Plusieurs études, sous la direction de Sylviane Estiot, seront consacrées à l’étude des phénomènes monétaires propres à la période romaine impériale. Elles impliqueront également des doctorants.

- Lieux de production : identification des ateliers, période d’activité, ouverture et fermeture ; monetae comitatenses ; rôle des activités militaires sur l’activation ou la mise en sommeil des ateliers monétaires.
  -L’organisation matérielle au sein de l’atelier : officines (identifiées ou non par marquage sur les monnaies), du personnel monétaire (graveurs) ; questions de manufacture : alois et analyses métallique non destructives par ANRC (approche interdisciplinaire, analyses physico-chimiques menées par l’IRAMAT).
- Élaboration des chrono-typologies : pour la monnaie, attribution à tel ou tel des ateliers (pour le monnayage impérial romain, pas de système obvie de marquage des ateliers ou de marquage des émissions jusqu’aux réformes d’Aurélien et de Dioclétien) ; reconstitution des émissions et datation ; rythmes et volume de la production.
- Étude du phénomène particulier de l’imitation (spécificité des IIIe et IVe siècle de n. è.) et de son impact dans la circulation monétaire.
- Les aires de diffusion et de circulation : pour la monnaie, étude des profils monétaires de sites archéologiques, phénomènes d’immobilisation (trésors monétaires) liées aux causes évènementielles (insécurité, invasions, incendies) comme aux manipulations de l’État romain sur sa monnaie (décris et rappels, dévaluations métalliques) ; phénomènes de « résidualité » (réutilisation à date ultérieure de numéraire depuis longtemps hors d’usage ou décrié, détectable en stratigraphie dans les fouilles récentes).
- Les vecteurs de diffusion (pour la monnaie, l’armée, principal destinataire des frappes ; puis percolation dans les différentes strates sociales et économiques ; rôle des voies terrestres, fluviales et maritimes).

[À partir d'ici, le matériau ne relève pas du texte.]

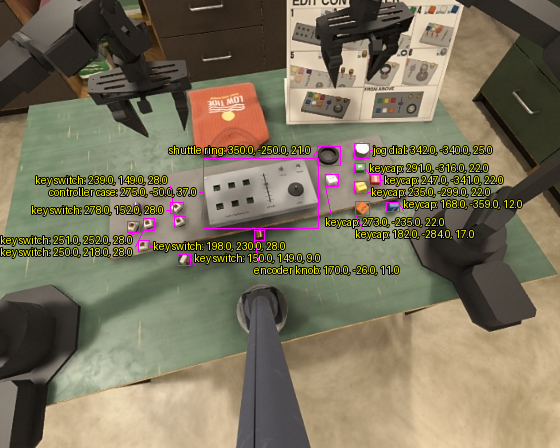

- Les usages et les usagers : pour la monnaie, deux niveaux « braudéliens », celui de l’État (la monnaie pour faire face aux dépenses et collecter les taxes) ; celui du public (monétarisation réelle de l’économie ? usage et détournement de la monnaie : immobilisation ; thésaurisation ; imitations locales et monnayages de nécessité ; réutilisations ultérieures).